There are a lot of definitions of sustainability, but only one of them really matters. It’s the one anchored in what the business community tends to call uptake or buy-in. It’s one of the several reasons voluntourism is not sustainable: you may want to take your two weeks this year to build a school in India. But next year, you’re probably going to want to go back to the beach.

It’s also the reason green development can be sustainable.

There has to be something in it for people on both sides of the equation “and it has to be something other than making the world better for your great-great-grandkids, I’m afraid” or it’s a fad.

It’s why the plastic bag fee in Toronto went so smoothly: the stores got to keep the five cents. And it’s why multi-million and billion-dollar REITs and developers are being so light on their feet with green building. Sure, builders can get a brand hit off it, as Tridel, Minto and Menkes are with their residential towers. But they sell; it’s the landlords who are the real story here. Owners like Cadillac Fairview and OMERS really like it, because it saves money.

As Susan Pigg pointed out in Friday’s Star, this greening of the big smoke also comes along at a time when the old towers “the TD Centre, for instance” are looking to upgrade to keep or lure tenants in the wake of almost 8 million square feet of new office space being built south of the tracks (in a neighbourhood that could, if we’re not careful, start being called South Central).

Though the TD Centre has the most touted green overhaul, with a $110-million price tag, the Royal Bank Plaza and First Canadian place have also done a lot of work. First Canadian Place’s recladding “replacing all that marble with whiter, shinier stuff” was the most visible aspect of its makeover, but less glam things like washroom upgrades and lighting replacements will continue throughout the year, and chillers and transformers were replaced over the course of 2009 and 2010.

The Royal Bank Plaza did its renovations earlier “starting in 2005” and was given its LEED EB Gold status in January, 2010. As a result of all their various efforts, Oxford can say that it reduced its greenhouse gases by 21.9 per cent in 2010. Which is all well and good for their image and the planet and whatnot. But the real sustainability issue becomes obvious when they report the results: [here comes, as they report on one of their sites, in the] “a 25% reduction in electricity, a 48% reduction in steam, and a 43% reduction in chilled water. In 2010 alone, we saved our customers at the Royal Bank Plaza more than $1.8 million in energy costs.”

With numbers like that, why wouldn’t they continue? And of course they are. Their current goals include a 10 per cent reduction in per square foot energy costs by 2014, and a 10 per cent reduction in water use per square foot by 2015.

But this sort of sustainability is bigger than just big companies renting space to other big companies. It extends to entire cities, like Markham, for instance. As Ed Keenan points out in the current issue of The Grid, Mayor Frank Scarpitti sees his city’s urbanization and transit intensification in the same sort of customer-service light as Oxford and Cadillac Fairview. As Keenan quotes him saying, “Markham is a community made up of executives, and any time the GO line has been improved to downtown Toronto, it’s filled, you can’t get a seat… We’ve just approved a ‘GreenPrint,’ which is our sustainability plan. People applaud us… We can’t have a strong economy if we’re not looking after people socially as well. People see this as creating a healthy, vibrant, prosperous community, and if anybody thinks that you can pull off one of those elements without the others, they’re fooling themselves.”

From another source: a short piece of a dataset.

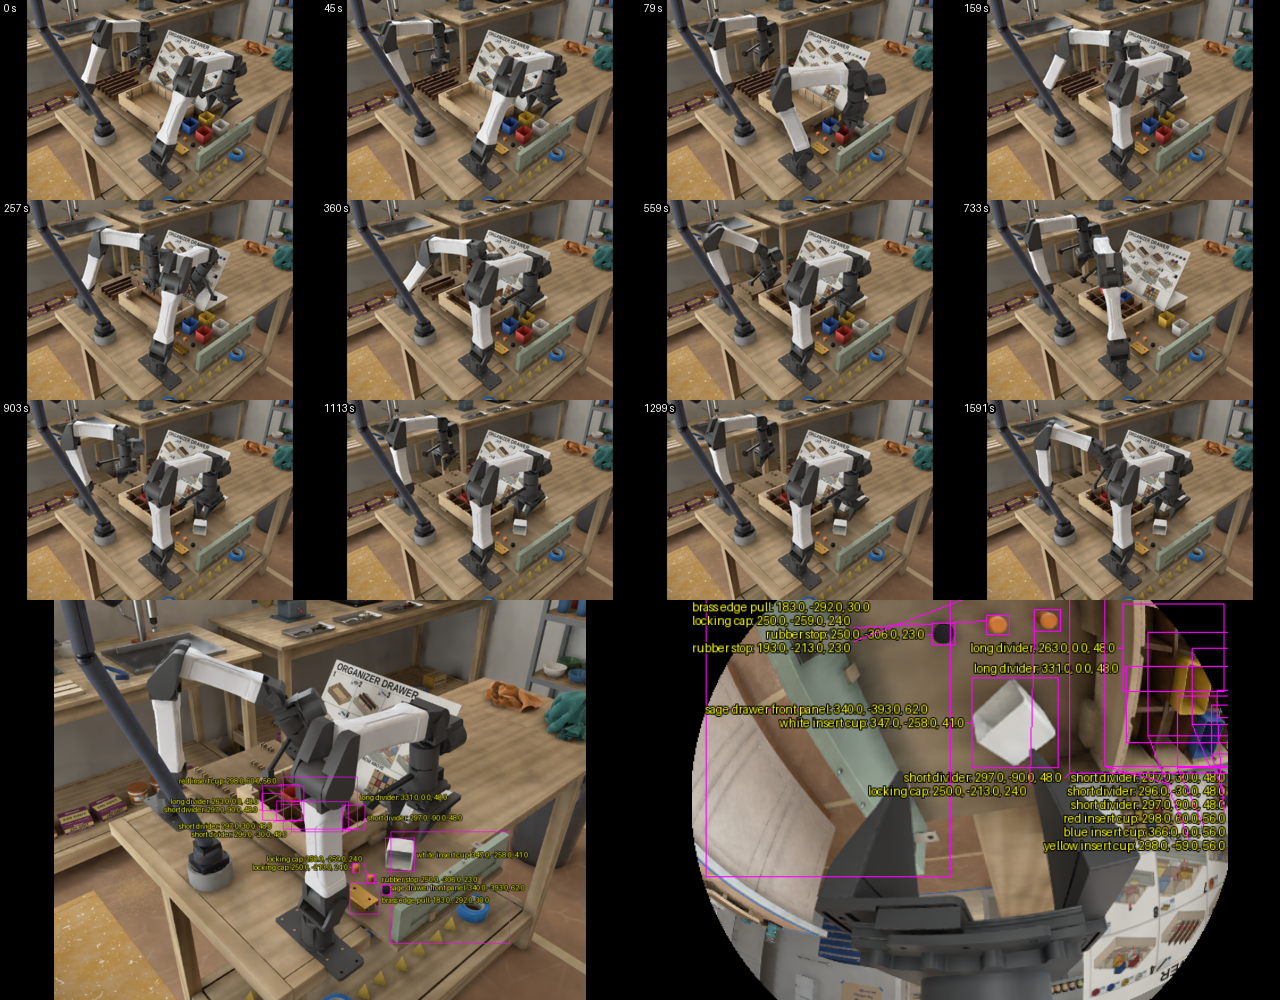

New, efficient ventilation systems, light-sensitive windows and green roofs are lovely, and mass transit can do wonders, but the real king of green is density, as people all over the GTA are discovering, dollar signs in their eyes.

Vaughan mayor Maurizio Bevilacqua, along with developers Mario and Peter Cortellucci are intensifying their centre for very simple, transparent reasons, as well: it’s a good way to make a lot of money. For the mayor, it will increase property taxes; for the developers, the Cortelluccis and others, it will turn 300 acres of property into hundreds of millions of dollars.  Future residents will like it because it will be centred on the new subway extension, and commercial tenants will like it because their employees will be able to get into work more easily, and possibly even live nearby.

The market isn’t the solution to all of our ills. But in the world of real estate and development, it can be green’s best friend.